GDP and GNP

This article describes GDP and GNP in detail. Further the article contains a brief explanation on the importance of GDP and GNP and how they are different from each other.

India is a developing country and it is growing with its people. The largest working population consists of youth, and all the income generated by them contributes to the country’s development and other working fragments. This income is calculated and is a major representative of a country’s growth.

There are various methods used to analyse the health of an economy but the most prominent among all is monetary growth. Money and income of people are major contributors to this economic analysis process. This article will explain the meaning and differences between the two major monetary growth analysis methods: GDP (Gross Domestic Product) and GNP(Gross National Product). There will be a brief differentiation to clarify the concepts deeper and better understand.

Gross Domestic Product

If anyone wants to analyse or check the economic growth of a country, they can do it through GDP at a glance. GDP, which is the acronym for Gross Domestic Product, consists of the total market value of all the goods and services produced within a country’s borders in monetary terms. It should always be mentioned that GDP is calculated in monetary terms only as the value of final goods and services is considered only. It is more like an economic report card of the country and always brings the hopes of betterment.

GDP is calculated for a specific period and varies in different countries, but in most cases, the calculation is either done yearly or quarterly.

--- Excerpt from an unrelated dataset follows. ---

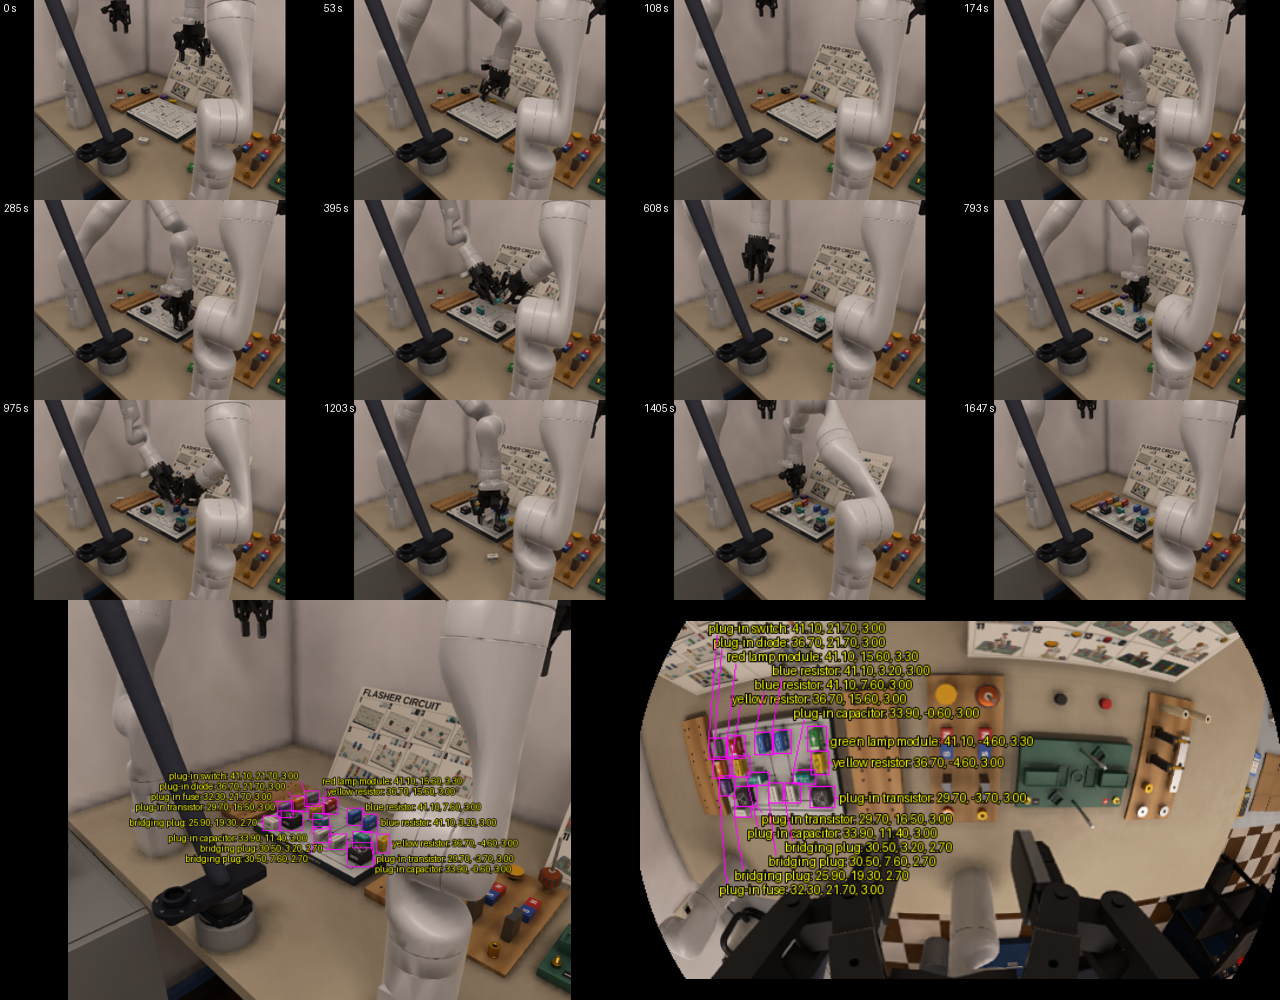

GDP includes various components and each has its own importance. One of the important terms is trade surplus and trade deficit. Trade surplus happens when a country sells more goods than what it imports, which means the monetary value of a sale is more than the monetary value of the purchase of foreign goods. On the other hand, the trade deficit is the opposite when a monetary purchase outside the country is more than the monetary sale. It should be noted that GDP has its own limitations as it only calculates the monetary terms, which is not the exact index for growth analysis.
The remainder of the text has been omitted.